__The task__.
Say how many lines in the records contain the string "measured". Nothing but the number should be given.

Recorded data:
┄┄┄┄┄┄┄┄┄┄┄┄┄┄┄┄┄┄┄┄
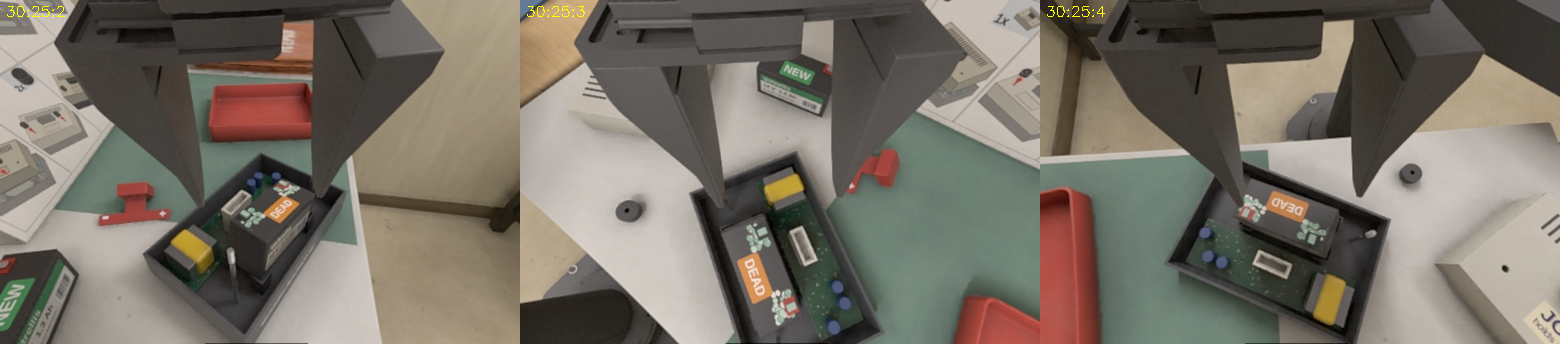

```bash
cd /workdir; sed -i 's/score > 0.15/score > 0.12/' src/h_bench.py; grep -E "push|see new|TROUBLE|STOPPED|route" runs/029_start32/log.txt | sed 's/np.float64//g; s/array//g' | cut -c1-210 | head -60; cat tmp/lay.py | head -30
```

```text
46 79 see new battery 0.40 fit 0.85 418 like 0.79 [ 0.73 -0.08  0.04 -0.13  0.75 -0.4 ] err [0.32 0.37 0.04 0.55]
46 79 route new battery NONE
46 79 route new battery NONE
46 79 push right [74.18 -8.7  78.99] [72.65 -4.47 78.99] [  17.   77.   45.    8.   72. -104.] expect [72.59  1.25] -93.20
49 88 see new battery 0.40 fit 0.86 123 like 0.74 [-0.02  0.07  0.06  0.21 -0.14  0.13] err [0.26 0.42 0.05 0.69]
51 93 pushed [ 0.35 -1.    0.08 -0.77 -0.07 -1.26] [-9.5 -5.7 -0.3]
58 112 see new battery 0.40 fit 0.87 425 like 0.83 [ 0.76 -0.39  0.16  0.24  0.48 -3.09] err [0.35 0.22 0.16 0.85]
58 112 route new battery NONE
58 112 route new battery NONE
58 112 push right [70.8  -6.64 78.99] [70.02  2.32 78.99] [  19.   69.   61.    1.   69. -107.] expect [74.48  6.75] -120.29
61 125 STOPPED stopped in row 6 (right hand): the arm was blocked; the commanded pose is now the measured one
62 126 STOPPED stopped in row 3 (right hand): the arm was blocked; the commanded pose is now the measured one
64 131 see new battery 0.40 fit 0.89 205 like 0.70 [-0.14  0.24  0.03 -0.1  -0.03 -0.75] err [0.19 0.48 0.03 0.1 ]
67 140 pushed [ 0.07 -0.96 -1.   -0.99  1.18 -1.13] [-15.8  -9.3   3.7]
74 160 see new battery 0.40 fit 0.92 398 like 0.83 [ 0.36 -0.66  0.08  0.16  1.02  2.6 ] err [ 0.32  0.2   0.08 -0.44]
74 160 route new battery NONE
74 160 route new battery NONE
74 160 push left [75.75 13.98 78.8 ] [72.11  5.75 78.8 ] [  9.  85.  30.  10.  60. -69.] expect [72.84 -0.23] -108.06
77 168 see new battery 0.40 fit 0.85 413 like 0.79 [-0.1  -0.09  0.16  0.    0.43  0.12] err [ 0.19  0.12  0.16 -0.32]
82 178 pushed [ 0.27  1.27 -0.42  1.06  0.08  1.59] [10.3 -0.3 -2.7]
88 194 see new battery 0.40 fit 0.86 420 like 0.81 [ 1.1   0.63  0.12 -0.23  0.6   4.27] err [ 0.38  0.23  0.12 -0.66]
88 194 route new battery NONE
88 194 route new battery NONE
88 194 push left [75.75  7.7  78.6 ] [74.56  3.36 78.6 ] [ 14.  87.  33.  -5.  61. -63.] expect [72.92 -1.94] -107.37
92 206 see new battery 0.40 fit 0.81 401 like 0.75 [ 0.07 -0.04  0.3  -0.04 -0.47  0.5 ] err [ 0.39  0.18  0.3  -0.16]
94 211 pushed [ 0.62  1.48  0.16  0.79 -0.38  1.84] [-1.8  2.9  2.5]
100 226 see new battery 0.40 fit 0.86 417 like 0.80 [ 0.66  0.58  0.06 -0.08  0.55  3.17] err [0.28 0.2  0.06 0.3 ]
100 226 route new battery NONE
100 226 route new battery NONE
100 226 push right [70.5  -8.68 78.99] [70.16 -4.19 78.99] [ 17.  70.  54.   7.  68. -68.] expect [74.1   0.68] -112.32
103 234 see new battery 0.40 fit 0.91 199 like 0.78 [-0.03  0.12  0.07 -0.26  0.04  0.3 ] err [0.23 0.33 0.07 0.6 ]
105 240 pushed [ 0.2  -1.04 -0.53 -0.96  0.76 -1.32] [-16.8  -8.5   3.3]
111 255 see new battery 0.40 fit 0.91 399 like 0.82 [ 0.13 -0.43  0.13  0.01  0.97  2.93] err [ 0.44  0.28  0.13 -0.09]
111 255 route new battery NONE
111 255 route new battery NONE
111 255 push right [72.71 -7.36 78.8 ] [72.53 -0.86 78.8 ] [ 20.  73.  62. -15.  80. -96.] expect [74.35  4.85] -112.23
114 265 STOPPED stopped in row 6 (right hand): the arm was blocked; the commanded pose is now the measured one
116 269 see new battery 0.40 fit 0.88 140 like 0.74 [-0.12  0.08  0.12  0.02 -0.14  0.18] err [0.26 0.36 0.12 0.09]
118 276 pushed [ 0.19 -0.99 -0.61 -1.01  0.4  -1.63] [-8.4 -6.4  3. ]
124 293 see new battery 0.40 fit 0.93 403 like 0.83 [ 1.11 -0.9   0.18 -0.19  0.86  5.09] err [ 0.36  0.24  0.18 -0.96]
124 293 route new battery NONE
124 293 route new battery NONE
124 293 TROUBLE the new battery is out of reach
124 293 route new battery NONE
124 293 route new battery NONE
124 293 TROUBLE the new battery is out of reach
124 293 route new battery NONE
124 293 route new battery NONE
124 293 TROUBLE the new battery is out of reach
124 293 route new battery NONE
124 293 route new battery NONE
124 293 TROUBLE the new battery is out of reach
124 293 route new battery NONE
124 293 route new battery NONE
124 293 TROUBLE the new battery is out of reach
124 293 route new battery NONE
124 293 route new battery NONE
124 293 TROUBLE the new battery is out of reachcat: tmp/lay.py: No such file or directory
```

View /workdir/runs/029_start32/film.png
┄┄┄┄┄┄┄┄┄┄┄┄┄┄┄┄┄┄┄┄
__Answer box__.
3